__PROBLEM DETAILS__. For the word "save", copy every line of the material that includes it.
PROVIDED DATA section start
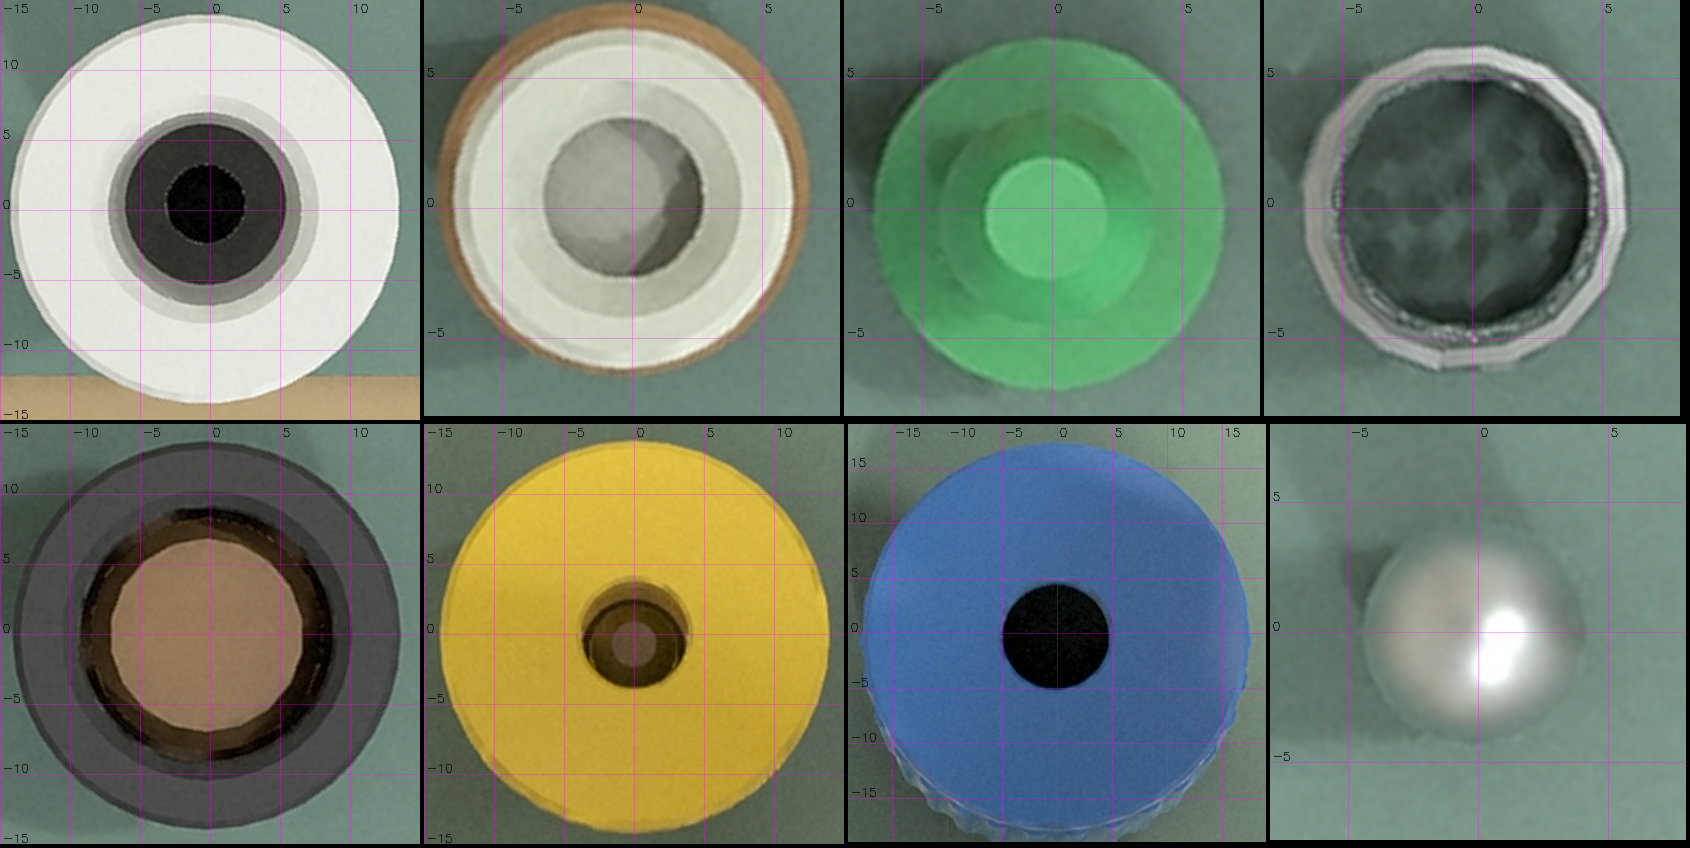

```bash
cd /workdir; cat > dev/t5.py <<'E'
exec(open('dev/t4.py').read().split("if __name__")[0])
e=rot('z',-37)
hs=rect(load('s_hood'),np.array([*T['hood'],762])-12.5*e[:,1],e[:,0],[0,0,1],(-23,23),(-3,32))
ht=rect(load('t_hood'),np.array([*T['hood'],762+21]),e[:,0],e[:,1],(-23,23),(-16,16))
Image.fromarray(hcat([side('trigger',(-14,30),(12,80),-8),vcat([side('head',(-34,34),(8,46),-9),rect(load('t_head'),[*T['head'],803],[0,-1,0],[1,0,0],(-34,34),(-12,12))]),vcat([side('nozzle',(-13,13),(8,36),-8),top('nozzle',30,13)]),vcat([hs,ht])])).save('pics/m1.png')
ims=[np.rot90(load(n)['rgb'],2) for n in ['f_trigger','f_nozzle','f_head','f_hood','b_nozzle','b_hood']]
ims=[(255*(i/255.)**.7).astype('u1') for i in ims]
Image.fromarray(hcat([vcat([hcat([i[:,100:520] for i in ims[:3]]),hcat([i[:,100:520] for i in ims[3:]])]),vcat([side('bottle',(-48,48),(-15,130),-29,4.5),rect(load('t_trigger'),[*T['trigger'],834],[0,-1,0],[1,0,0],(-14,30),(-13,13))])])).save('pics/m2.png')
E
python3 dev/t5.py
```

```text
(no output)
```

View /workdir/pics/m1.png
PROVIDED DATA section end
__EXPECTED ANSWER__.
Image.fromarray(hcat([side('trigger',(-14,30),(12,80),-8),vcat([side('head',(-34,34),(8,46),-9),rect(load('t_head'),[*T['head'],803],[0,-1,0],[1,0,0],(-34,34),(-12,12))]),vcat([side('nozzle',(-13,13),(8,36),-8),top('nozzle',30,13)]),vcat([hs,ht])])).save('pics/m1.png')
Image.fromarray(hcat([vcat([hcat([i[:,100:520] for i in ims[:3]]),hcat([i[:,100:520] for i in ims[3:]])]),vcat([side('bottle',(-48,48),(-15,130),-29,4.5),rect(load('t_trigger'),[*T['trigger'],834],[0,-1,0],[1,0,0],(-14,30),(-13,13))])])).save('pics/m2.png')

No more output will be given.